For most of us, generative AI (GenAI) has moved from novelty to everyday infrastructure astonishingly fast. Many adults now use tools like chatbots at work or casually, and many children are already encountering them through homework “help”, entertainment, or social sharing.
Unsupervised use of generative AI can expose children and young people to confidently presented misinformation, manipulative “keep chatting” dynamics, and inappropriate or emotionally risky content.
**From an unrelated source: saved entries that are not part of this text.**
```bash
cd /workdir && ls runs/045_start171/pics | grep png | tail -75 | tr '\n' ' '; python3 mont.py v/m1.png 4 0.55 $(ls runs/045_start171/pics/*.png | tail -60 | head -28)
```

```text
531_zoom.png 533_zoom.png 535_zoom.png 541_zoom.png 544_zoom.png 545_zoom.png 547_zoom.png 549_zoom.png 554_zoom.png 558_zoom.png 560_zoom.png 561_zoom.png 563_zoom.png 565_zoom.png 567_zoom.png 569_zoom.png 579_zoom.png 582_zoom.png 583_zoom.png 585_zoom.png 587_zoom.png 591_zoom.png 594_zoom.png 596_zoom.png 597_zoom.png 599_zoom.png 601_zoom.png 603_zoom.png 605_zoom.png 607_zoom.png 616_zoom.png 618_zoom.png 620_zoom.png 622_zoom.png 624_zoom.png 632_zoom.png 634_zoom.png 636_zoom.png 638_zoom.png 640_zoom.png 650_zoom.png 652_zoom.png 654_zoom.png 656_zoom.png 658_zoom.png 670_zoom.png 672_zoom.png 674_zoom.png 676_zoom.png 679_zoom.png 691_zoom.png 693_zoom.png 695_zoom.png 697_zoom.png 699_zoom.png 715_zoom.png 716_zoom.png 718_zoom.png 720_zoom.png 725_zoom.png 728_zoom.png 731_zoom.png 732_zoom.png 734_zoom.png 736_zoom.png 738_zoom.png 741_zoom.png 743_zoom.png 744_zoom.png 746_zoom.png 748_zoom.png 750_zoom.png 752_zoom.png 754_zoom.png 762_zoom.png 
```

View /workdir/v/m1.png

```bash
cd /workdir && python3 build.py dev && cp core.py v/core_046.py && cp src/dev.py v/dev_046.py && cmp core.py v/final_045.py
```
The tone and conversational dynamics of many chatbots can encourage secrecy and over-reliance, or mimic authority without real understanding or duty of care. In school contexts, GenAI can quietly undermine learning, turning homework and writing into shortcuts rather than skill-building.
I’ve helped create new school resources on GenAI, including guidance for parents. But the most effective safety measures still depend on adults setting boundaries, modelling critical thinking, and staying close enough to a child’s digital life to notice what’s changing in it. What follows are some practical ways to talk about, assess, and limit younger people’s GenAI use.
1. Begin with curiosity – not crackdowns
If you start by telling a child that they shouldn’t use GenAI, you may prompt secrecy about their current and further uses. A better opener could be a simple request to demonstrate to you the AI tools or uses they’re familiar with. Ask what they like about it, what it helps with, and what they’d never use it for. The initial aim should be to normalise discussing AI, though not to normalise unrestricted use.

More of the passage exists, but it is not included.